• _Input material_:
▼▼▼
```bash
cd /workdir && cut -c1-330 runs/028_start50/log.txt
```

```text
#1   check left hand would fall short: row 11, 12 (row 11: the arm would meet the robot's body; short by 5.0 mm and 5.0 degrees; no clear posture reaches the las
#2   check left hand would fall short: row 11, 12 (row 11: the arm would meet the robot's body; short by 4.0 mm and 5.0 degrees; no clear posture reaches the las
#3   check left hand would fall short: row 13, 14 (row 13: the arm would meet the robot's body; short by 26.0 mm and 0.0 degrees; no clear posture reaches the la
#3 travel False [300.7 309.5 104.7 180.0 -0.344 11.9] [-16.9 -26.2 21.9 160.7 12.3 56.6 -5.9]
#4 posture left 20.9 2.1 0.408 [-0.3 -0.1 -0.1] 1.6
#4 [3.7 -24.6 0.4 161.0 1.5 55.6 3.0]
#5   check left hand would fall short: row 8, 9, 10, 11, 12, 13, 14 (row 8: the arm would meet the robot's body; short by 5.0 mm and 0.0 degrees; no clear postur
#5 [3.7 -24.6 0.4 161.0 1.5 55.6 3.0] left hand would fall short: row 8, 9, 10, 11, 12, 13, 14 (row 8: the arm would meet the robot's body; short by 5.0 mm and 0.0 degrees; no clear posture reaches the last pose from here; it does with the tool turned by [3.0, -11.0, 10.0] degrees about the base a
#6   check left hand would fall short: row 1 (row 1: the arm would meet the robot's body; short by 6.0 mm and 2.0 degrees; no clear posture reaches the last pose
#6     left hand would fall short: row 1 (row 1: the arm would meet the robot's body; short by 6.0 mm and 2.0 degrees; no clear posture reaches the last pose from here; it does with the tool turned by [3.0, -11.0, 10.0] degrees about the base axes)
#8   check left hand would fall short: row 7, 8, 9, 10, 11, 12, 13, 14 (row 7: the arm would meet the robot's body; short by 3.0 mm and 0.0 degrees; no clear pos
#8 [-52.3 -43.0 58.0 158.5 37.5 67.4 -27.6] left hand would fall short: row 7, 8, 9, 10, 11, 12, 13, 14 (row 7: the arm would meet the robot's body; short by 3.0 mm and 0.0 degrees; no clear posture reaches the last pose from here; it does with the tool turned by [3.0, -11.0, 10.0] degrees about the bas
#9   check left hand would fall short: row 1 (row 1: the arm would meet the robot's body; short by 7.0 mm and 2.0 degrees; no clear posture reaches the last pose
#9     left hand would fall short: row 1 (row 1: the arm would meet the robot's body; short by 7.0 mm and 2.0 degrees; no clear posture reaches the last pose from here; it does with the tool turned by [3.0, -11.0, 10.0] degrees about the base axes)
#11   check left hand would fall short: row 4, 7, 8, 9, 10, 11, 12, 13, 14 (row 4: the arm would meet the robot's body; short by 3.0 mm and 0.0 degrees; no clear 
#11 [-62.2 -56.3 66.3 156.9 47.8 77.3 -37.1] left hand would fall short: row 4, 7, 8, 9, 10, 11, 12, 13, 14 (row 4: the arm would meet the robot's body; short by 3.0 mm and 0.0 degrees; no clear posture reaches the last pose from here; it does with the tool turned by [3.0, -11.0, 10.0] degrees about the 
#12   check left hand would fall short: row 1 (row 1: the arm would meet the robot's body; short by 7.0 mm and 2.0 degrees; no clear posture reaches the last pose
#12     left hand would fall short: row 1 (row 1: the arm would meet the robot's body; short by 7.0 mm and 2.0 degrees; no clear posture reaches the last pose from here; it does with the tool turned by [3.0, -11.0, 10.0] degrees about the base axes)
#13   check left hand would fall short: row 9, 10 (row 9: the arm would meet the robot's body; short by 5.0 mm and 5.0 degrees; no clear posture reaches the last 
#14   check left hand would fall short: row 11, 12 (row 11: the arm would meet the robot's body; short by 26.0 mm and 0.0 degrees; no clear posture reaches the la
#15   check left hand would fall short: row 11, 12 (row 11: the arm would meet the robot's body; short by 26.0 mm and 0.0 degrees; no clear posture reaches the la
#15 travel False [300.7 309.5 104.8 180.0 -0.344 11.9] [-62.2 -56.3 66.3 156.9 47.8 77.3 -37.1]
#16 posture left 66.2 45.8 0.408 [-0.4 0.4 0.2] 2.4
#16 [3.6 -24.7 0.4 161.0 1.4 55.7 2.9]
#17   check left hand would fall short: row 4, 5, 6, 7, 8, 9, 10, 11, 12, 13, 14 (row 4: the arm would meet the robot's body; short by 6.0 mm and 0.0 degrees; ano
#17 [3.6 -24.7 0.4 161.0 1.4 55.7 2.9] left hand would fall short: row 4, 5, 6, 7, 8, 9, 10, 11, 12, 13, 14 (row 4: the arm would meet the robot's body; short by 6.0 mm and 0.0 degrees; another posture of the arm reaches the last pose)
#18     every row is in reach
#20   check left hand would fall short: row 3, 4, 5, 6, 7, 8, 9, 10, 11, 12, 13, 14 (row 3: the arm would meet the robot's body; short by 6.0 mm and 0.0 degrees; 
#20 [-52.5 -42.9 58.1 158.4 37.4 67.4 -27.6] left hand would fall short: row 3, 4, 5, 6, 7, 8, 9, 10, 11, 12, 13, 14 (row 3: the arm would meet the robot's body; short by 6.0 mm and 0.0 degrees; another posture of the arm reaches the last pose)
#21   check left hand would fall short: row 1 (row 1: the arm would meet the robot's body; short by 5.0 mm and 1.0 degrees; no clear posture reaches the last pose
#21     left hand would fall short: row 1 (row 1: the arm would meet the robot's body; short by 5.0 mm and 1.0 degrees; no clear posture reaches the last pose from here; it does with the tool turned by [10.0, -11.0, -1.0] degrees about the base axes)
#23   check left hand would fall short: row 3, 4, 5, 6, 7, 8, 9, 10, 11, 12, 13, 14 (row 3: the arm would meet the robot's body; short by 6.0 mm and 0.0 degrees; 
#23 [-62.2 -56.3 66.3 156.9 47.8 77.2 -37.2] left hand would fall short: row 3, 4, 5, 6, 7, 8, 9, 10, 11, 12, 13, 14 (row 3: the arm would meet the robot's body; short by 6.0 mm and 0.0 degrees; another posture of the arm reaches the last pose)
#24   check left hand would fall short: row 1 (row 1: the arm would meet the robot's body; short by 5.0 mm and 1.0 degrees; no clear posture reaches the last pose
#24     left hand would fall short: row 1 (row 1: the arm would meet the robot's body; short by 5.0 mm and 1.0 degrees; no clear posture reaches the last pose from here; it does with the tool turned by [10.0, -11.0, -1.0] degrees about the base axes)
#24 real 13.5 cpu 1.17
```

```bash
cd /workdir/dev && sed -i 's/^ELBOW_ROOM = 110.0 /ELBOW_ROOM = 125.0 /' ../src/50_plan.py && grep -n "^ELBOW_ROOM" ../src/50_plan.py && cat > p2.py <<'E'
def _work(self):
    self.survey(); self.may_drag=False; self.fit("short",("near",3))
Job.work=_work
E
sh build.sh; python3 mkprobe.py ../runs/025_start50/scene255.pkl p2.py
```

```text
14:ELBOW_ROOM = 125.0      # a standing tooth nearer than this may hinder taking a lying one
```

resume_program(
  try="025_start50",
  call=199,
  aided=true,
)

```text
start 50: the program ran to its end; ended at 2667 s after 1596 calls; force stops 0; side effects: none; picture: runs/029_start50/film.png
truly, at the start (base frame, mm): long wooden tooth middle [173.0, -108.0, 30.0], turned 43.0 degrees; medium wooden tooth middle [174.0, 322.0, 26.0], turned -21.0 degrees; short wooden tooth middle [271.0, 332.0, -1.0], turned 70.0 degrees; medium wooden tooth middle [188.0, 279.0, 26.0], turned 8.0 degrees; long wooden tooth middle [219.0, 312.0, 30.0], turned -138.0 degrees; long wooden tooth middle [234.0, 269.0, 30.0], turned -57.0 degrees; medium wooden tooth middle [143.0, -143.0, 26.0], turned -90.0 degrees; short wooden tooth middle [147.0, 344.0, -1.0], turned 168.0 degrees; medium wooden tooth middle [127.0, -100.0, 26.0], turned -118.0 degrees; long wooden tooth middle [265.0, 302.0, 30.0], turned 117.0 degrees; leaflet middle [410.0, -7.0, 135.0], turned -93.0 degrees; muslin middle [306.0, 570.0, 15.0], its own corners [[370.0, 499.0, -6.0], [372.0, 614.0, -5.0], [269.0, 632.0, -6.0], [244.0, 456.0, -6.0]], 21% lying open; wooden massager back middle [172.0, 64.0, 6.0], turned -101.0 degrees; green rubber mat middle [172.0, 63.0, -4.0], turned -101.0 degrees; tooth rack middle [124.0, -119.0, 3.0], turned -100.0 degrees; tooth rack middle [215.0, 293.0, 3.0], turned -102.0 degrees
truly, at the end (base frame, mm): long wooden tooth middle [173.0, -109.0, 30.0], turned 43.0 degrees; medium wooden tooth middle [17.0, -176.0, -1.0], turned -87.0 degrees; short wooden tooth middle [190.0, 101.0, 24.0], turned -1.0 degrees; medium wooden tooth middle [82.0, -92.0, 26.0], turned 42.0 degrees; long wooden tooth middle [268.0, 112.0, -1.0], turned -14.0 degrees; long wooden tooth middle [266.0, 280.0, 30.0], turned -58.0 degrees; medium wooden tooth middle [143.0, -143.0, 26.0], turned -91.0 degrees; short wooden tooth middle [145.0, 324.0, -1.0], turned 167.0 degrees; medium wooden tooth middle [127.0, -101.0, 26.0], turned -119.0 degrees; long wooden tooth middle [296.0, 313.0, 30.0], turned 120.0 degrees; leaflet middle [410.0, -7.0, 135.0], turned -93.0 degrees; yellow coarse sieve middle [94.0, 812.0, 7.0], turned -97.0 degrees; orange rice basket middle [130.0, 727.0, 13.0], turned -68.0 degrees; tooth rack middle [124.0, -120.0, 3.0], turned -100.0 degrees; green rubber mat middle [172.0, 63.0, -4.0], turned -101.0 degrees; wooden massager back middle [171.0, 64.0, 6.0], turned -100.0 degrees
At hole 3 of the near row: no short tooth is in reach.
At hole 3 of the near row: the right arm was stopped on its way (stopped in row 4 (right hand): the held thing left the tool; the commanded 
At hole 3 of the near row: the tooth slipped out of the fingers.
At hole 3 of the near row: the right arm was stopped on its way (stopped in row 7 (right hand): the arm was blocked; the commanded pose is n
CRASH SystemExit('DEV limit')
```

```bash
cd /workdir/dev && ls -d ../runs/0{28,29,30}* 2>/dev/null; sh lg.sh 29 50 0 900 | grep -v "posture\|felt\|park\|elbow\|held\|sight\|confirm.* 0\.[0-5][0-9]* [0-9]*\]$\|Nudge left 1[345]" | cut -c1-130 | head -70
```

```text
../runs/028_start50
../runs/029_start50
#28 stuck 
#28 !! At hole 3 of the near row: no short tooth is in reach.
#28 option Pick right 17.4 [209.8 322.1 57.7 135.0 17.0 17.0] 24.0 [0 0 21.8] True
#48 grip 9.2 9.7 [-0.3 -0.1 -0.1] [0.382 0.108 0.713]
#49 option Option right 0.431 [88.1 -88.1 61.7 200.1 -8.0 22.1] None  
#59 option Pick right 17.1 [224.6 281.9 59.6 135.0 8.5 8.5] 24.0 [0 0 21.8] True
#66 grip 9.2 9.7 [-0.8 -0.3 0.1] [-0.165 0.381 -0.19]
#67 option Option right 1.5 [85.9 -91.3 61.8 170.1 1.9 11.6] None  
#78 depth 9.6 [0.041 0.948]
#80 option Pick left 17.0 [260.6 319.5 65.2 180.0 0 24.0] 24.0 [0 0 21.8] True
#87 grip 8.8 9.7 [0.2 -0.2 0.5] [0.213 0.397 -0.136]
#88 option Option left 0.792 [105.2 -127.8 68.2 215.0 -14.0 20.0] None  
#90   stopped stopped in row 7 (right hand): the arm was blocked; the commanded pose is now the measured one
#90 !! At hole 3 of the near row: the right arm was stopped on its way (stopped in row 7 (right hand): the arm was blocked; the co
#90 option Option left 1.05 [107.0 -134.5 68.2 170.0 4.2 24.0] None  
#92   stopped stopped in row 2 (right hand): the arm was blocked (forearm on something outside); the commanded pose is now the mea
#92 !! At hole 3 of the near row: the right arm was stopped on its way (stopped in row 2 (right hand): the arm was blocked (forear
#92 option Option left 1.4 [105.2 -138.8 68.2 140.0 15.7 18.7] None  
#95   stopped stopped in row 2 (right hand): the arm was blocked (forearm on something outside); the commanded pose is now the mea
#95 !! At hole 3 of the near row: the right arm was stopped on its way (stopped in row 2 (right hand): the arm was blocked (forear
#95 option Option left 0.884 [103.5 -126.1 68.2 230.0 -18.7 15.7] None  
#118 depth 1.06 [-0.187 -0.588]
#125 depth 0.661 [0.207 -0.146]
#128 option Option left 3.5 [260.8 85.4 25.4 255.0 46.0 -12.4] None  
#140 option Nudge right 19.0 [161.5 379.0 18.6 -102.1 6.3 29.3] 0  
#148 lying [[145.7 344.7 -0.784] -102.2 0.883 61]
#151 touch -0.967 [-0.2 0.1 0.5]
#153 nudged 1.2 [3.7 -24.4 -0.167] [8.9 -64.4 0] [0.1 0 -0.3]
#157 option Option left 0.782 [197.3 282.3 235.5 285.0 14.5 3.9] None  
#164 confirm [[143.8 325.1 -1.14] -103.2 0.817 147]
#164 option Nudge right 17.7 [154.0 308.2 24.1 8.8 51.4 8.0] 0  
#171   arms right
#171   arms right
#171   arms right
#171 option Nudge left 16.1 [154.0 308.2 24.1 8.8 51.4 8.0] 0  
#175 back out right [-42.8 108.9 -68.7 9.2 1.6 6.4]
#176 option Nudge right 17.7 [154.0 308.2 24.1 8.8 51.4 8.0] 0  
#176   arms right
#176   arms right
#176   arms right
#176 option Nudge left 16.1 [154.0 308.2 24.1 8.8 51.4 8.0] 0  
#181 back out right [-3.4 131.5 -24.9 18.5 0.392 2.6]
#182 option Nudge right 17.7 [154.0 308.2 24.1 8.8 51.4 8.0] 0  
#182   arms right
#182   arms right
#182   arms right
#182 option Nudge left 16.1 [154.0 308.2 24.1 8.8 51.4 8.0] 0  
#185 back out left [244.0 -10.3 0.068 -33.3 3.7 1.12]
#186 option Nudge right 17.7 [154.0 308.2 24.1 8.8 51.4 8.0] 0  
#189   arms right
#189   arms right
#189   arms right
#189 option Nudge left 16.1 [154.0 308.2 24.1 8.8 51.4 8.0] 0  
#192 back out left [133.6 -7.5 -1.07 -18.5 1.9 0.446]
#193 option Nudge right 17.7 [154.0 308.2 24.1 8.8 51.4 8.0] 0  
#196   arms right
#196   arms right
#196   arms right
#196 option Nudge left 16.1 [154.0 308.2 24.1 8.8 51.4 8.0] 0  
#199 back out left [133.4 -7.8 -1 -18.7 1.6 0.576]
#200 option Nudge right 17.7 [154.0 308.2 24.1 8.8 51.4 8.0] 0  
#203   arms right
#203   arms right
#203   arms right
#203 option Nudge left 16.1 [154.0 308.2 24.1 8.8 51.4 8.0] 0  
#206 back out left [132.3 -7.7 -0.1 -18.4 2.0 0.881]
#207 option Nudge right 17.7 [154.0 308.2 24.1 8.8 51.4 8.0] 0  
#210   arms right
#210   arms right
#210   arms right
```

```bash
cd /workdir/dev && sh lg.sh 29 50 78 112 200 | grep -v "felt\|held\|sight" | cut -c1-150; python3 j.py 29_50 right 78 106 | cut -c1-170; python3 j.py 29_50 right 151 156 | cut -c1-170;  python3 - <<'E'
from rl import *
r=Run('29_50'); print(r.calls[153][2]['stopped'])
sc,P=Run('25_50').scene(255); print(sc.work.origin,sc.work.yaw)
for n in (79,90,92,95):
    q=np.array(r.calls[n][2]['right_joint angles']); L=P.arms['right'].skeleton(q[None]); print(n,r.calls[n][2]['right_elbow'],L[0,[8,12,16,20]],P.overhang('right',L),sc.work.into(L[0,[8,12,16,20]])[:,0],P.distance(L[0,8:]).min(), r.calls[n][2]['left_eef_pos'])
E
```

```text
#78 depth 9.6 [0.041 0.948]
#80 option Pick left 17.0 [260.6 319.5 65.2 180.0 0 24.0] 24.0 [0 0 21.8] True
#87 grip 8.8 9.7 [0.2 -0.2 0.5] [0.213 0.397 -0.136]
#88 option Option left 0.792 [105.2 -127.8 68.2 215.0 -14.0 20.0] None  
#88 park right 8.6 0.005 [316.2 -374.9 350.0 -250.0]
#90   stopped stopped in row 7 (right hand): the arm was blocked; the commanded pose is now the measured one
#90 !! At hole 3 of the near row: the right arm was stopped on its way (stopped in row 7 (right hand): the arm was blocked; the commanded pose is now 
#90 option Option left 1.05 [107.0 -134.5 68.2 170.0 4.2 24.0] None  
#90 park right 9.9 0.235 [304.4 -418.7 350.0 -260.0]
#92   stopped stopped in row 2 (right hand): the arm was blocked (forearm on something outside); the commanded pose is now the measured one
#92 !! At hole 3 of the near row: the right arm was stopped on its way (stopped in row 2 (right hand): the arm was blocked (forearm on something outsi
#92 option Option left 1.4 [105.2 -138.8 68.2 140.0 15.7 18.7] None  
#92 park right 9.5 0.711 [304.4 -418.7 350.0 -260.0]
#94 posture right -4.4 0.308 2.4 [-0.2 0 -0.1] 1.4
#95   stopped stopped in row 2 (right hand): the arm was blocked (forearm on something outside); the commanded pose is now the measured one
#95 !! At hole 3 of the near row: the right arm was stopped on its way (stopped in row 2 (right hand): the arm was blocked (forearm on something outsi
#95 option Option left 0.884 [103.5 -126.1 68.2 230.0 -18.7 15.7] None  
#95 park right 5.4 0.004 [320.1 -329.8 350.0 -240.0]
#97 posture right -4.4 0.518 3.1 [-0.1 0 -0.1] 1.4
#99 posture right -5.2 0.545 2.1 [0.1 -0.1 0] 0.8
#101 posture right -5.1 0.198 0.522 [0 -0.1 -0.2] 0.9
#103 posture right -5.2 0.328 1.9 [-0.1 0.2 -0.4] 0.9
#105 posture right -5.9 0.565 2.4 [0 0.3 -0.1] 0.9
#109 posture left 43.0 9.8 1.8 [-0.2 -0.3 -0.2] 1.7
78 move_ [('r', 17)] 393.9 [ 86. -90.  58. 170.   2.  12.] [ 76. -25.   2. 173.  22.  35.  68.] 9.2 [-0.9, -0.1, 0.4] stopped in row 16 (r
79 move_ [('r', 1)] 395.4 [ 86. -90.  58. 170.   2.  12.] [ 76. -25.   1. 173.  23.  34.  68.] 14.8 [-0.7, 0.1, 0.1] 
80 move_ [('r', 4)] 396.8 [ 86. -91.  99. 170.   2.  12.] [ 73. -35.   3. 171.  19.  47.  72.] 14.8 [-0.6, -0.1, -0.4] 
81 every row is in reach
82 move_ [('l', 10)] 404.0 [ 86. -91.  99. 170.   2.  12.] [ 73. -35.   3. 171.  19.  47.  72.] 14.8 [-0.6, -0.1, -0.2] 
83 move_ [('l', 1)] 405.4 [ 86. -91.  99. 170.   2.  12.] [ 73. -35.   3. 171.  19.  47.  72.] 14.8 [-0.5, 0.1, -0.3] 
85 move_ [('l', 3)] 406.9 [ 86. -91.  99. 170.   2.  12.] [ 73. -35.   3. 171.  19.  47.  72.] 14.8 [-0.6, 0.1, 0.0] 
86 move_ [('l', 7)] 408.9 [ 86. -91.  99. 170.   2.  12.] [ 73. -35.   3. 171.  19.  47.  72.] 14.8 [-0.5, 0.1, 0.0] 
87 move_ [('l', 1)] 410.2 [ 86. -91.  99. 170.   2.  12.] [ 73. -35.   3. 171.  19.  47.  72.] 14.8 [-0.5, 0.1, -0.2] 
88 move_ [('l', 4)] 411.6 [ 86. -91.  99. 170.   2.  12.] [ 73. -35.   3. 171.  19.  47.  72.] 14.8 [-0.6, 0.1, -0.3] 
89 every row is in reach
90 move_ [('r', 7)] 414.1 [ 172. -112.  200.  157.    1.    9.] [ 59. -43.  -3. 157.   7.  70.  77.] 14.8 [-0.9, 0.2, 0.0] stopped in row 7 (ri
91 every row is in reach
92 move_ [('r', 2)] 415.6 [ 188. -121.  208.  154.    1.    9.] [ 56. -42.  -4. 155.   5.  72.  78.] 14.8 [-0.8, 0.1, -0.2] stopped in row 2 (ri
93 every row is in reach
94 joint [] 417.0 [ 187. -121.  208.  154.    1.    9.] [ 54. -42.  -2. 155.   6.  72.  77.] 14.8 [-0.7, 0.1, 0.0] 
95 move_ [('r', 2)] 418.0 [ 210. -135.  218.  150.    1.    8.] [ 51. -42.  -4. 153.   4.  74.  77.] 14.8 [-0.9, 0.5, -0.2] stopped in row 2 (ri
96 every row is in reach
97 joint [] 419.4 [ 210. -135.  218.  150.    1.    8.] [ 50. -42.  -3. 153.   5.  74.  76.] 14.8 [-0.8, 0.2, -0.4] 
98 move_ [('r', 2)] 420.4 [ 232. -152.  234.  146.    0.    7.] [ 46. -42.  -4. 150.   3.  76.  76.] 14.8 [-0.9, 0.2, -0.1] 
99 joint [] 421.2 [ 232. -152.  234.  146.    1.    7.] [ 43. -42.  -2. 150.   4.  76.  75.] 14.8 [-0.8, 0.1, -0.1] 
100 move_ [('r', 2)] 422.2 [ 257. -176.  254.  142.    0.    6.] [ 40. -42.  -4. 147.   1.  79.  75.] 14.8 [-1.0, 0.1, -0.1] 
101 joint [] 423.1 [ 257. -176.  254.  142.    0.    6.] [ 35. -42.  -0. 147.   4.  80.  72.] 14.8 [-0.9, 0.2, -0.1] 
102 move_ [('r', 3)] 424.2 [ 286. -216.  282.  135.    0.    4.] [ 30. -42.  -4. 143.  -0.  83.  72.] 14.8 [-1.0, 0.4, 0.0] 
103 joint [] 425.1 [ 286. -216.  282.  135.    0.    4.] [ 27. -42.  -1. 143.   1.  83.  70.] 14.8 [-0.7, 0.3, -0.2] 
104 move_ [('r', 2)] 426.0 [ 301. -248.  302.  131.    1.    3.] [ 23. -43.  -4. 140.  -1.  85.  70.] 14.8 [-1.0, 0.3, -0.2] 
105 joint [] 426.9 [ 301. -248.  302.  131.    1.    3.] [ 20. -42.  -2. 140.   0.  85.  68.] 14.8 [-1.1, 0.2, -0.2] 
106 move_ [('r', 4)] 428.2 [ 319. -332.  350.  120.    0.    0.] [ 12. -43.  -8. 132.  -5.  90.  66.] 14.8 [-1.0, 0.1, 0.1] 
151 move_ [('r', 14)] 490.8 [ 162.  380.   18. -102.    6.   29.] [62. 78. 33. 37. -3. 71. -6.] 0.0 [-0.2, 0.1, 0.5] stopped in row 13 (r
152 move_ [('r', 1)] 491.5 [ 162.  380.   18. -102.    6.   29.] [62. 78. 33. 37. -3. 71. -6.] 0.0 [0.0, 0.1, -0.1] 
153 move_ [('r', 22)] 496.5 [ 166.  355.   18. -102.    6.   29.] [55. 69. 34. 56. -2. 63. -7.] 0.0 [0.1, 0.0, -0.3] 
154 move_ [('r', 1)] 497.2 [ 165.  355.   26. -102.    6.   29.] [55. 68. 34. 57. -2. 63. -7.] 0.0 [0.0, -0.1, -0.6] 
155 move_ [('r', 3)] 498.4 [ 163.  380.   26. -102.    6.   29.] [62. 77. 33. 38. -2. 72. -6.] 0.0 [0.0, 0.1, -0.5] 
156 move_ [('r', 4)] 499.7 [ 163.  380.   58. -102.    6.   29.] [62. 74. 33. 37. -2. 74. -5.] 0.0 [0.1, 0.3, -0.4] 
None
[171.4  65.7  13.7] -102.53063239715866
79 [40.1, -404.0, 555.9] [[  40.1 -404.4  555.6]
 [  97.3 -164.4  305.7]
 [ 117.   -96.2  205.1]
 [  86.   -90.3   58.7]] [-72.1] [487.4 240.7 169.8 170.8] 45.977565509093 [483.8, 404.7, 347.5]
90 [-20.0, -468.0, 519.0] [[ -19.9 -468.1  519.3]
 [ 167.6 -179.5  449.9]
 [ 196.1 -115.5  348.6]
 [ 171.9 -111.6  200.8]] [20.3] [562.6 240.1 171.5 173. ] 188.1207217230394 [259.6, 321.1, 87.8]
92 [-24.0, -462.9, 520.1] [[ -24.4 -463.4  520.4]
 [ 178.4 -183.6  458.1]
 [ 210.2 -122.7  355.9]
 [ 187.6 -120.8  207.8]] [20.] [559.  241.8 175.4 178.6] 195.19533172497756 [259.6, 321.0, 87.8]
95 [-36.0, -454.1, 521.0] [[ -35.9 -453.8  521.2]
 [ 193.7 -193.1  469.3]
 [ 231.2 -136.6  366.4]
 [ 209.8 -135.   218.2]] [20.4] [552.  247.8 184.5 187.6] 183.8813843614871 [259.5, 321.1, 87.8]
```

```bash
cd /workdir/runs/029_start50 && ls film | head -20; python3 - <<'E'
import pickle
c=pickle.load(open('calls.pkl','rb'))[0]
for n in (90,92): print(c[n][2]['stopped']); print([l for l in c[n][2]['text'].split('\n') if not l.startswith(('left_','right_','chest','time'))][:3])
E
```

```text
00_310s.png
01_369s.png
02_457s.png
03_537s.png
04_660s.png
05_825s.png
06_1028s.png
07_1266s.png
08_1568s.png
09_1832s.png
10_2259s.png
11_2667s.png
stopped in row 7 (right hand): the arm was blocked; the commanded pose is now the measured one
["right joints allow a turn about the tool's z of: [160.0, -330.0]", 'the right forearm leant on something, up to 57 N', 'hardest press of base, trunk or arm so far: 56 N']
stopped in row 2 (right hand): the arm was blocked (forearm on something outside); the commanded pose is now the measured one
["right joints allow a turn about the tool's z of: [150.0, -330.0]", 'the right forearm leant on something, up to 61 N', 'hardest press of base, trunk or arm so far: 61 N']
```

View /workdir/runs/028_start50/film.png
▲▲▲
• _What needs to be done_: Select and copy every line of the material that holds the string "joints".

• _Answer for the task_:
["right joints allow a turn about the tool's z of: [160.0, -330.0]", 'the right forearm leant on something, up to 57 N', 'hardest press of base, trunk or arm so far: 56 N']
["right joints allow a turn about the tool's z of: [150.0, -330.0]", 'the right forearm leant on something, up to 61 N', 'hardest press of base, trunk or arm so far: 61 N']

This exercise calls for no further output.